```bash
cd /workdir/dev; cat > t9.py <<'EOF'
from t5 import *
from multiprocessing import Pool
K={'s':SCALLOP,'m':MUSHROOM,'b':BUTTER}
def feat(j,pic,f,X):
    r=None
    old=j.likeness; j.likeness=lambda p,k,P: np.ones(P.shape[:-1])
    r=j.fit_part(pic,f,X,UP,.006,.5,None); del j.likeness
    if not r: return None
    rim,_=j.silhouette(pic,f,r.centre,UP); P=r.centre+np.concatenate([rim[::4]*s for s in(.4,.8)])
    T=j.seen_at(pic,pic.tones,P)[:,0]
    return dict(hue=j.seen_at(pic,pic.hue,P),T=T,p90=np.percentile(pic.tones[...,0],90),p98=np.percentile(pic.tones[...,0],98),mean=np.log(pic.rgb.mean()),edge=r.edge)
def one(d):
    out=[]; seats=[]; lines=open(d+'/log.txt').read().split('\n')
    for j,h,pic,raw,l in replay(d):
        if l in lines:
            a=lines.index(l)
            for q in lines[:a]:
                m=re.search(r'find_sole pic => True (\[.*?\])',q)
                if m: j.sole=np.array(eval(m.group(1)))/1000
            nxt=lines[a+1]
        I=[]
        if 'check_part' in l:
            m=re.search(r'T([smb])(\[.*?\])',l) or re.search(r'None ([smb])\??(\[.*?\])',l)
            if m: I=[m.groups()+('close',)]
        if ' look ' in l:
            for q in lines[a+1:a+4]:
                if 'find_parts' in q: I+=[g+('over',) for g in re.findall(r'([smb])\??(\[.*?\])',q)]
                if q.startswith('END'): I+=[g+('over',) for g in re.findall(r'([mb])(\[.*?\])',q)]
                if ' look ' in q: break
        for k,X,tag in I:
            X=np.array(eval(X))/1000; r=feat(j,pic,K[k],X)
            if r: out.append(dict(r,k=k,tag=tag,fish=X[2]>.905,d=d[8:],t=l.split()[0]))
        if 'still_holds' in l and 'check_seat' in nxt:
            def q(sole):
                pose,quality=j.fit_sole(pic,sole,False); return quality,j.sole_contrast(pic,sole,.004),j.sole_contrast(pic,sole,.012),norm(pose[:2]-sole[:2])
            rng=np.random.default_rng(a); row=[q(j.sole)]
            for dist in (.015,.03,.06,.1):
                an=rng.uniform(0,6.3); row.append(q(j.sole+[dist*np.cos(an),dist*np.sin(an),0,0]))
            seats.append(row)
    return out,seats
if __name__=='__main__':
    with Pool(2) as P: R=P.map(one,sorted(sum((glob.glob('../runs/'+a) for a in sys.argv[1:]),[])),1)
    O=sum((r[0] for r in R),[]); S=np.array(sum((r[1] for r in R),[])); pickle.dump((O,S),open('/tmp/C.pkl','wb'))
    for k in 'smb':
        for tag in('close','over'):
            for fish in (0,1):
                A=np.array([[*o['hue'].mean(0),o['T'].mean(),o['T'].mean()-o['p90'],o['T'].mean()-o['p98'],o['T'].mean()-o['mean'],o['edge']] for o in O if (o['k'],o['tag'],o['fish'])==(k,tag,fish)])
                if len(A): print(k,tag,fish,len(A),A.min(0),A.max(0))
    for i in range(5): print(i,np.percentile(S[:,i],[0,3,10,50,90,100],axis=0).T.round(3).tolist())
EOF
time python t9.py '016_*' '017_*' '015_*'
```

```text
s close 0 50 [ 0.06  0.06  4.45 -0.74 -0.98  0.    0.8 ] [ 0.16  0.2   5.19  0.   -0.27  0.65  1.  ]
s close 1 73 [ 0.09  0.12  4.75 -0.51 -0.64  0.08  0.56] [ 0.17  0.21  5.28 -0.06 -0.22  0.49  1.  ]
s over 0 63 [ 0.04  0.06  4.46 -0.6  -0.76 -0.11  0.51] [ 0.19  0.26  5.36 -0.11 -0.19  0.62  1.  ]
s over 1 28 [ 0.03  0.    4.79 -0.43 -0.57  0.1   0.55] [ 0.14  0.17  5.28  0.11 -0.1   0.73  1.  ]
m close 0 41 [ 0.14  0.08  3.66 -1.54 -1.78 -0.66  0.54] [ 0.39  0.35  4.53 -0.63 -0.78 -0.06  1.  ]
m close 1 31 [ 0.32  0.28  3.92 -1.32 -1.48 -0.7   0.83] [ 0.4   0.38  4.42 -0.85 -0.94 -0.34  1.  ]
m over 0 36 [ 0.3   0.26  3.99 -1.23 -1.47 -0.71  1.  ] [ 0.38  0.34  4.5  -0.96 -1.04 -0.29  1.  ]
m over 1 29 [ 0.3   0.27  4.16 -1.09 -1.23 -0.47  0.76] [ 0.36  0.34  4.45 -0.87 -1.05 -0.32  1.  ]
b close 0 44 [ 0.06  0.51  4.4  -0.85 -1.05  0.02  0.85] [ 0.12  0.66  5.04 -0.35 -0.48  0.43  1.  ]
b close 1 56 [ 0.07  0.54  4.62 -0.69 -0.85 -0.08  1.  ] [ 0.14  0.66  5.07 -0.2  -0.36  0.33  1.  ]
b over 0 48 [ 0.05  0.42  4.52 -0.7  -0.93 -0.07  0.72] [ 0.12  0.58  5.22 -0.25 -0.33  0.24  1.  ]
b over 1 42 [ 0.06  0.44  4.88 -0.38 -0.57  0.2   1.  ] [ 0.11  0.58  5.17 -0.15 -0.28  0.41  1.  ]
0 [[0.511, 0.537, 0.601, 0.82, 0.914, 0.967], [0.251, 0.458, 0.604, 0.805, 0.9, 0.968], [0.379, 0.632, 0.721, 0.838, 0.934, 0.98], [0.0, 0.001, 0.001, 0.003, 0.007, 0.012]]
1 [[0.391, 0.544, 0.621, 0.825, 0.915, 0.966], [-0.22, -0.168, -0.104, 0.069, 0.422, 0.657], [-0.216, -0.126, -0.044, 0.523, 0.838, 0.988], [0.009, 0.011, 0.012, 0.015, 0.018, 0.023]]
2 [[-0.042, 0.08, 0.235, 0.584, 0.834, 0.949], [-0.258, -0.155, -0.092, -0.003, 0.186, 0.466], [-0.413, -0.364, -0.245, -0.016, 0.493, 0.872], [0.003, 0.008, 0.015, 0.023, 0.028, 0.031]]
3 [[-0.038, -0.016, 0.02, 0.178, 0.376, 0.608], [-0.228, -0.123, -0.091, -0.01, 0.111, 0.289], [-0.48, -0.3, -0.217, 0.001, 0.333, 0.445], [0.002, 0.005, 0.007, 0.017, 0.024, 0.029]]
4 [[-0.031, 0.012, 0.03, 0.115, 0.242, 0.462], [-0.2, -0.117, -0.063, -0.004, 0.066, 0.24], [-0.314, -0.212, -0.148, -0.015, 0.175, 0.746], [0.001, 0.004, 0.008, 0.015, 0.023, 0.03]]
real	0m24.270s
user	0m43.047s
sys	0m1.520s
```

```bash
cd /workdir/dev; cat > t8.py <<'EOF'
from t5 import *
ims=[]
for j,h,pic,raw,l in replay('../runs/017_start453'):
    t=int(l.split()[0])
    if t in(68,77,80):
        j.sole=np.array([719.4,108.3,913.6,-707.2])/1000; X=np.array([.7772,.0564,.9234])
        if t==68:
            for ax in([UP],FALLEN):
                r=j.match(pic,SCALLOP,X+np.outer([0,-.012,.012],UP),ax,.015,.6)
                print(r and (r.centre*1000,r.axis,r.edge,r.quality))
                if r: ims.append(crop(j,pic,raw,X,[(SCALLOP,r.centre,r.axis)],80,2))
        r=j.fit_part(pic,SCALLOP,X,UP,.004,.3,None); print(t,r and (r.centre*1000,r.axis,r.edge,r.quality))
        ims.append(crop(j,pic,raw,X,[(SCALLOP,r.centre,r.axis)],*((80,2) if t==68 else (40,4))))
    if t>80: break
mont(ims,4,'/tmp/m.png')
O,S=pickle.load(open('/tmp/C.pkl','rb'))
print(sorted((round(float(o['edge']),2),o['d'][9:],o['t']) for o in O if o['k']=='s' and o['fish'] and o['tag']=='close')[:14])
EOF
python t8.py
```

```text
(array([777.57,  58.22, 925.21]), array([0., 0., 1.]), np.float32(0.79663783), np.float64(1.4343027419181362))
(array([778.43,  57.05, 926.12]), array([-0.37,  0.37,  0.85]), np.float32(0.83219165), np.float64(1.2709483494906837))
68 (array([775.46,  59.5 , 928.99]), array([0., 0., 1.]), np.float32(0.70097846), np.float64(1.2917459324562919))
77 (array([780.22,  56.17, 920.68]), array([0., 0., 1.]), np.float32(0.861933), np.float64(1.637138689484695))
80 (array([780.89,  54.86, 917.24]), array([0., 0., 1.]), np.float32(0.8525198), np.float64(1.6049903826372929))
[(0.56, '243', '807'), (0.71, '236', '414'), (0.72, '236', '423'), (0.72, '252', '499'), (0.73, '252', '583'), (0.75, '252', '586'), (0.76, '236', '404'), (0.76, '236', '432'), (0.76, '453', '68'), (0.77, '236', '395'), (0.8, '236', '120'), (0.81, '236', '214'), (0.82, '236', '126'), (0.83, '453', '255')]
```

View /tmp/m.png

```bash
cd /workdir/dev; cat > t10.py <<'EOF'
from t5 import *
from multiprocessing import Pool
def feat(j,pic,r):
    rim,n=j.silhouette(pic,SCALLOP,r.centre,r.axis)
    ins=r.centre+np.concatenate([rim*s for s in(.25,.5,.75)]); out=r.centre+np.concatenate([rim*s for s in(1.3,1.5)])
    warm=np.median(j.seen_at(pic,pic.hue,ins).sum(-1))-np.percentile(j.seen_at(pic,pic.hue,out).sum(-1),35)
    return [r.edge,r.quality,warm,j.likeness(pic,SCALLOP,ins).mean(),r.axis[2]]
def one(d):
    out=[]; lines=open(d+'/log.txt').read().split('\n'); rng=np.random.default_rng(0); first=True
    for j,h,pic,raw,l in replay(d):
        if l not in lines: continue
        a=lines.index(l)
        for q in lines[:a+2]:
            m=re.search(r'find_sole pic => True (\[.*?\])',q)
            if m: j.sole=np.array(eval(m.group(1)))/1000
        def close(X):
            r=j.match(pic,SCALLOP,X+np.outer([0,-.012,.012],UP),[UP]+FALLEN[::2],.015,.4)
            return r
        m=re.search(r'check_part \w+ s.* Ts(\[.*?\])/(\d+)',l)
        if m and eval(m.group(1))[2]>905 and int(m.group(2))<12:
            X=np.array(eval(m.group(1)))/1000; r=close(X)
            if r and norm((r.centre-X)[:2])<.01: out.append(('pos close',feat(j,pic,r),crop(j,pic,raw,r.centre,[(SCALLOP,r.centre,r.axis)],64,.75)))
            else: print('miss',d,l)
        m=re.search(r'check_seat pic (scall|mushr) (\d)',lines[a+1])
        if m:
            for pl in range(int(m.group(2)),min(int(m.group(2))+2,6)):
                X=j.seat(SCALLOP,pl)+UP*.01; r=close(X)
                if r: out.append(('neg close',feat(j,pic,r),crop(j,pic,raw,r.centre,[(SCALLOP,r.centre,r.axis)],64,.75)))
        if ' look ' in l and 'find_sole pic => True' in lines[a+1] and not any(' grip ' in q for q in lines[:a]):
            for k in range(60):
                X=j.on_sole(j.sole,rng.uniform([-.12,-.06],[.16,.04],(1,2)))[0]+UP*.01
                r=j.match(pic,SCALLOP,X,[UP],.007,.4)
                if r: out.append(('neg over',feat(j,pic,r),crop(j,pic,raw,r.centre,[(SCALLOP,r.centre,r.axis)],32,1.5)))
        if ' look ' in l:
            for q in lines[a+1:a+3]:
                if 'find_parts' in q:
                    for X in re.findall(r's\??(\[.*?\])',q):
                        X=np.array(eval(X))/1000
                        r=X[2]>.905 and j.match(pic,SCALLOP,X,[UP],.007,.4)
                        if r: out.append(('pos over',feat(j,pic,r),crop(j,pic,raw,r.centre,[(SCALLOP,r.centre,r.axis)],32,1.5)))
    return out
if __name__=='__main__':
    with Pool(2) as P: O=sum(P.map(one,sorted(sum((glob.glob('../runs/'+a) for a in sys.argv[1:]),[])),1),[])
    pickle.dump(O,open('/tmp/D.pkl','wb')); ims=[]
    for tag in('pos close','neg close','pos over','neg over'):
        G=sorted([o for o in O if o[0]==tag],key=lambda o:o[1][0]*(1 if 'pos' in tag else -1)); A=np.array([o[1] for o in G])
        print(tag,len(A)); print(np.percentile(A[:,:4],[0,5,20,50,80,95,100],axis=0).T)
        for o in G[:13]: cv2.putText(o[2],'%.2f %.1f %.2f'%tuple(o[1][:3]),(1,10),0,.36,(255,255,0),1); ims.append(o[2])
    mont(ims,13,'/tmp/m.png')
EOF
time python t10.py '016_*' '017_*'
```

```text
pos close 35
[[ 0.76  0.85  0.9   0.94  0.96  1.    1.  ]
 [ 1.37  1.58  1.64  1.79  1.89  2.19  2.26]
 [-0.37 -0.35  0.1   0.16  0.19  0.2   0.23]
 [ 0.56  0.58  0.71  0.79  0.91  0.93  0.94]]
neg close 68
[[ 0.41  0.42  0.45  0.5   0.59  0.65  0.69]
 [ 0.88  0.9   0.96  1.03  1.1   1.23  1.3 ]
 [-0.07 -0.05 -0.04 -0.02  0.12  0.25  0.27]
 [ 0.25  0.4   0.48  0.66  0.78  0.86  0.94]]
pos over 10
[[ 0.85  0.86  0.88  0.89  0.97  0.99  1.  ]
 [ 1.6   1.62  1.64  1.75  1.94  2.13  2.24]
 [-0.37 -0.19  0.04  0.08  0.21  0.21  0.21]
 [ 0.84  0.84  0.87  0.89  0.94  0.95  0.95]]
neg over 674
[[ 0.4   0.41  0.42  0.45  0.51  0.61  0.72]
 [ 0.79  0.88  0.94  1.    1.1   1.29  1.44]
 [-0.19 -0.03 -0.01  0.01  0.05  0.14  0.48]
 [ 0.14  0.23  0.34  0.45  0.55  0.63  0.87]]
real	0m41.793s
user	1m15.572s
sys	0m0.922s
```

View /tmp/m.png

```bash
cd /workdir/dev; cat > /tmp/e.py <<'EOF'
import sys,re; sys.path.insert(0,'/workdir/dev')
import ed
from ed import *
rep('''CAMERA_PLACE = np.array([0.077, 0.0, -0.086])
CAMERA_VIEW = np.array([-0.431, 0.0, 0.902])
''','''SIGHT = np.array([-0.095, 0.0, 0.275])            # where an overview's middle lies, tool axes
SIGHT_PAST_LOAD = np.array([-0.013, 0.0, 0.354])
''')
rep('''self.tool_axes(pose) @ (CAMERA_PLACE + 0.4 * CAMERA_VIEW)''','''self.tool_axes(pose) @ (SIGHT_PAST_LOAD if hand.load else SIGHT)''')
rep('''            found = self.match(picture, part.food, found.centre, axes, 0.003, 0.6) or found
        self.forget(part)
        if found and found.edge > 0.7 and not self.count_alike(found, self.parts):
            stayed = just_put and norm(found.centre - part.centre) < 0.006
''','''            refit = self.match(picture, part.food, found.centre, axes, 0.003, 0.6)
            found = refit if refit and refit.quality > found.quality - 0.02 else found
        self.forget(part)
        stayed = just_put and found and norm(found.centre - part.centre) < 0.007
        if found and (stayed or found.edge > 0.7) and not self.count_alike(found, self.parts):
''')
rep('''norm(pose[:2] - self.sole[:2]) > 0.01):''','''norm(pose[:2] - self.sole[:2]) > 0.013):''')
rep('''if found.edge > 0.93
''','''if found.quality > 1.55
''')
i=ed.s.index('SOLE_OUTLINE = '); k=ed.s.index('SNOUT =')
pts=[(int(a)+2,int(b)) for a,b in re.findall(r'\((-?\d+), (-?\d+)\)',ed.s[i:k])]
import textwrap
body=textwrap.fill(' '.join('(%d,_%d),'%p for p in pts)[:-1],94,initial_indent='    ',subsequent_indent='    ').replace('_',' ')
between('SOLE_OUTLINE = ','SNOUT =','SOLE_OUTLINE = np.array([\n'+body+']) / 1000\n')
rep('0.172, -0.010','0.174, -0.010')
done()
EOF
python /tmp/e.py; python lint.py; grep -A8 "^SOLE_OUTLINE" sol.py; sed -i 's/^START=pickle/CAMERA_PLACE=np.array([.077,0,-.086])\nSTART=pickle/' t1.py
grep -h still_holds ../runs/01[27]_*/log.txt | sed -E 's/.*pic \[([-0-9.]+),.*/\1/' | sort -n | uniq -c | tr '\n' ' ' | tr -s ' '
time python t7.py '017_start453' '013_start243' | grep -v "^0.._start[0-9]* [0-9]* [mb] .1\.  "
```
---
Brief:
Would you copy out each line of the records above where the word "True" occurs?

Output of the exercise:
                m=re.search(r'find_sole pic => True (\[.*?\])',q)
    out=[]; lines=open(d+'/log.txt').read().split('\n'); rng=np.random.default_rng(0); first=True
            m=re.search(r'find_sole pic => True (\[.*?\])',q)
        if ' look ' in l and 'find_sole pic => True' in lines[a+1] and not any(' grip ' in q for q in lines[:a]):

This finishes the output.